Voilà aussi la démarche dans laquelle saint Pierre est entrée en prenant la parole devant tout le peuple. Lui aussi a eu sa conversion, et Jésus lui a redonné la paix intérieure, bien qu’il soit pécheur, lui aussi. A présent, il enseigne avec assurance. Pierre les instruit donc du sens de l’histoire. Pas seulement de son contenu, mais aussi de sa direction. Car dans ces événements sombres, « Dieu accomplissait sa Parole ». Personne n’avait imaginé ce qui se produirait, mais à la lumière de la résurrection, il est possible de relire tout cela et de comprendre.

La résurrection met donc en lumière cet itinéraire et change notre idée de la conversion. Se convertir n’est pas seulement changer de vie pour la rendre conforme aux préceptes divins, c’est d’abord un acte volontaire d’adhésion au Christ, un choix délibéré de ne regarder que lui, le modèle de notre humanité. Nous avons à le faire aujourd’hui encore, pour que la grâce de la résurrection prenne son ampleur en nous. Oui le Seigneur est « là, au cœur de nos vies,… dans nos tourments, …dans nos cœurs tout remplis d’orages, remplis de joie,… », c’est lui qui nous redonne sa paix et son assurance pour que nous puissions témoigner de lui.

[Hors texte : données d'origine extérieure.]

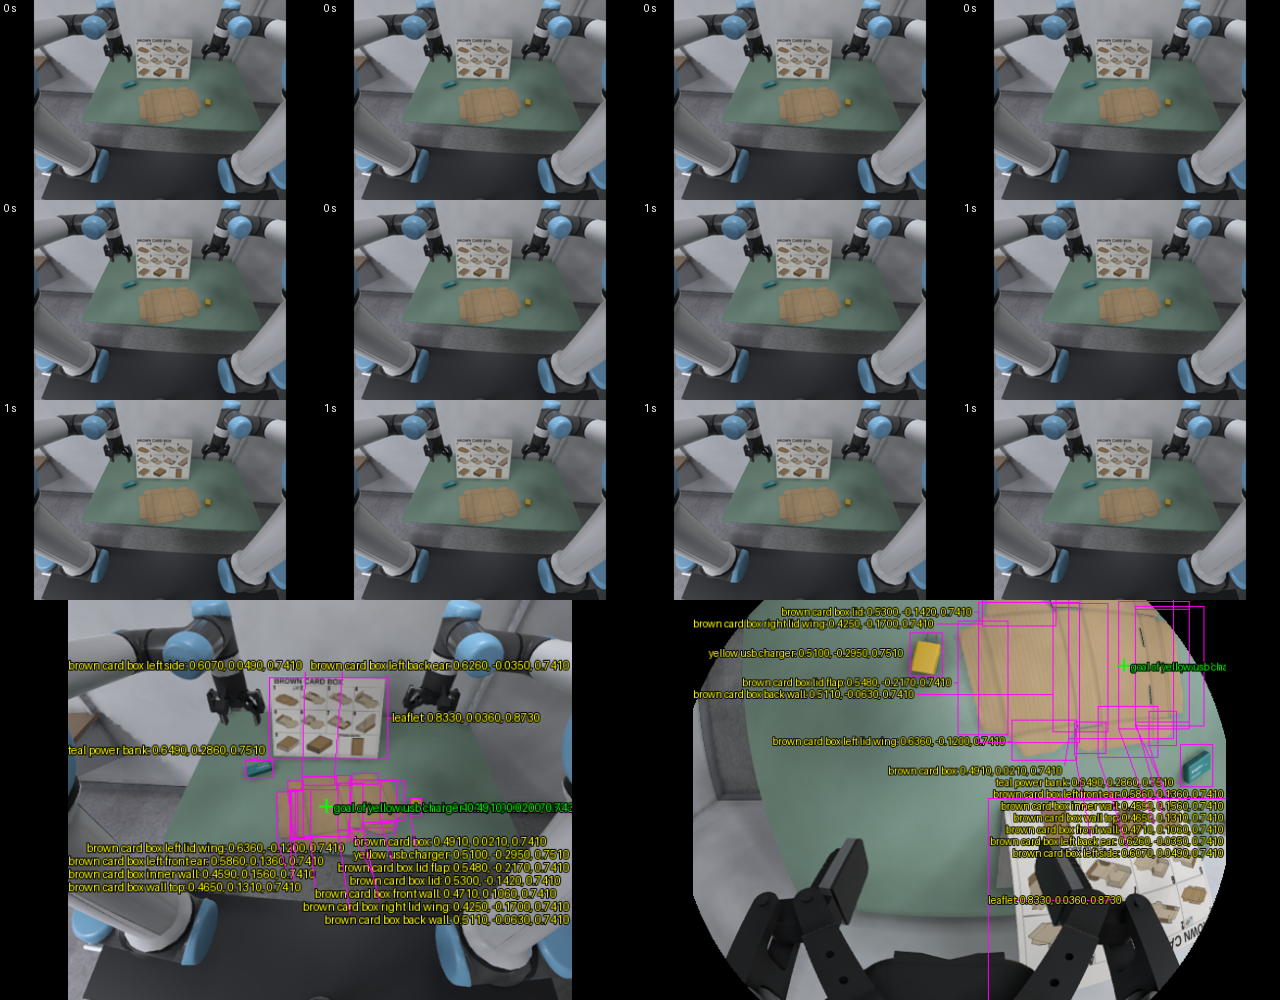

Combien de fois dans ma vie, Seigneur, suis-je scandalisé par les souffrances, par les difficultés, par les échecs et les chutes de ma vie. Combien de fois ai-je eu du mal à comprendre et à accepter ce qui m’arrive. Parfois je deviens tellement obnubilé par la croix dans ma vie, que je perds la joie, la confiance et deviens paralysé. Je suis tenté de perdre la foi. Seigneur, viens me visiter dans ce temps de prière pour me faire comprendre le sens de mes épreuves, à la lumière de ta Croix et de ta Résurrection. Tu es là. Tu es bien vivant. Bien qu’étant ressuscité, tu n’as pas perdu ton humanité. Tu es vrai Dieu et vrai homme et tu comprends ma peine et ma faiblesse. Viens me redonner la joie de ta présence et l’intelligence de la foi, pour voir que si tu me donnes une part à ta Passion, c’est bien pour, un jour, ressusciter avec toi, et revivre en toi. Renouvelle ma joie et ma foi, pour que je puisse, comme les disciples, reprendre le chemin de ma vie en vrai témoin de ton pardon, de la conversion et de la joie de ta Résurrection.